Who Wins in Settlement Negotiations?

Event Date: Wednesday December 5, 2007
Time: 8:30-10:00 A.M. (Continental Breakfast at 8:00)
Location: Pound Hall 335, Harvard Law School

Russell Korobkin, Professor of Law at UCLA Law School and faculty associate at the UCLA Center for Health Policy Research

When lawsuits are resolved out of court, what determines the settlement amount? As a first approximation, the legal merits of the lawsuit matter, of course. Settlements are negotiated in the shadow of the law. But there is much more to settlement negotiations than the facts of the dispute and the relevant legal rules. Within certain boundaries determined by the nature and strength of the plaintiff’s claim, the plaintiff’s lawyer attempts to obtain every dollar that the defendant will pay, and the defendant’s lawyer attempts to avoid paying all but the most minimal amount.

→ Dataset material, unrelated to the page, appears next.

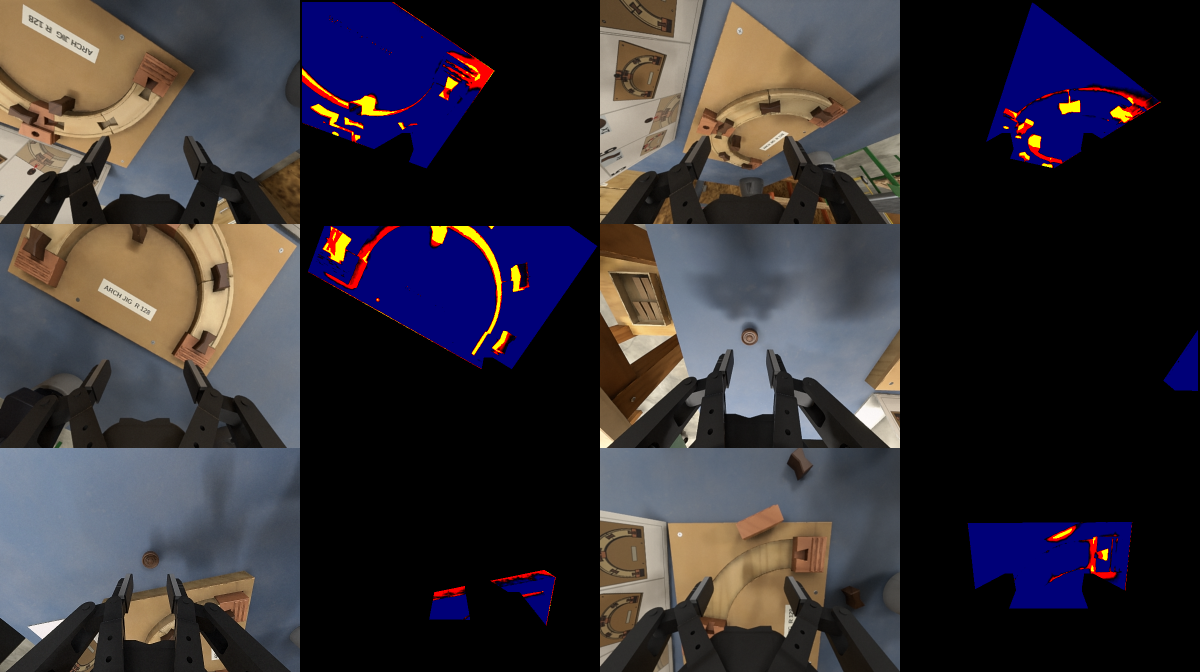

In his presentation, Professor Korobkin will present results from a new bargaining experiment that attempts to identify the factors that can be assessed prior to the beginning of bargaining that determines who wins and who loses this battle. The specific context of this experiment is settlement bargaining, but the insights generated are applicable to any two-party negotiation that has an important distributive dimension.

Russell Korobkin is a professor of law at the University of California Los Angeles (UCLA), where he teaches Negotiation, Contracts, and Health Care Law. This semester, he is visiting professor at Harvard Law School, where he is currently teaching the Negotiation Workshop.

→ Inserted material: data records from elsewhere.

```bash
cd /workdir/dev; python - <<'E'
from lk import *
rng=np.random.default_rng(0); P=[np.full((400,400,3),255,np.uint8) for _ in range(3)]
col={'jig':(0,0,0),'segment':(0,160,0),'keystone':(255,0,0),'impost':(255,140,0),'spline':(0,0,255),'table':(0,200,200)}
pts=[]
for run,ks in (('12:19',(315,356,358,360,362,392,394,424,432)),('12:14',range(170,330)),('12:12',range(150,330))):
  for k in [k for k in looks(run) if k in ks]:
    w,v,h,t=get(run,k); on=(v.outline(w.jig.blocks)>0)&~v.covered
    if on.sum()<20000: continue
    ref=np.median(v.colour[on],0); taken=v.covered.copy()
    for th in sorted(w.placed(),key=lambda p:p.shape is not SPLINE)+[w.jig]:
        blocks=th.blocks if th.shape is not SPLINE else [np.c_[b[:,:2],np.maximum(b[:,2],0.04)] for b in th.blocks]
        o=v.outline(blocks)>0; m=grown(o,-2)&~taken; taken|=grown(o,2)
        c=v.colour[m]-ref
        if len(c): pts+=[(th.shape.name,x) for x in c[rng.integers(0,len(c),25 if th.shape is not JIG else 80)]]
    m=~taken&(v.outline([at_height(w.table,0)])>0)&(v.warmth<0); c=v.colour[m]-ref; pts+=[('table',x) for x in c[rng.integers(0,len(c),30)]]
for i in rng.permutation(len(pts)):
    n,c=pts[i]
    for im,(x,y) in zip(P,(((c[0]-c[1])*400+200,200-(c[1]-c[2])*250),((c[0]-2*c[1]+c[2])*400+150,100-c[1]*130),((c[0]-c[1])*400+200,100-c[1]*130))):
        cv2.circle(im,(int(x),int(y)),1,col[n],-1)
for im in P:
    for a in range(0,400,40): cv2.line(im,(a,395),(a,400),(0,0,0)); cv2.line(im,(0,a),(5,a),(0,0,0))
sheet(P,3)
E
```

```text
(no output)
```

In addition, he regularly teaches abbreviated negotiation courses at universities in the United States, Europe, and Australia, conducts negotiation training workshops for lawyers, and provides mediation services.

Professor Korobkin is the author of the textbook Negotiation Theory and Strategy (Aspen Law & Business, 2002) and more than 40 scholarly articles on negotiation and other topics, including Roadblocks to the Road Map: A Negotiation Theory Perspective on the Past Failures and Future Prospects of Land for Peace (Yale Journal of International Law), Psychological Barriers to Mediation Success (Ohio State Journal of Dispute Resolution), Aspirations and Settlement (Cornell Law Review), and A Positive Theory of Legal Negotiation (Georgetown Law Journal).

Before entering law teaching, he received his B.A. and J.D. degrees from Stanford University, clerked for the Honorable James L. Buckley of the U.S. Court of Appeals for the District of Columbia Circuit, and worked as an associate at the law firm of Covington and Burling in Washington, D.C.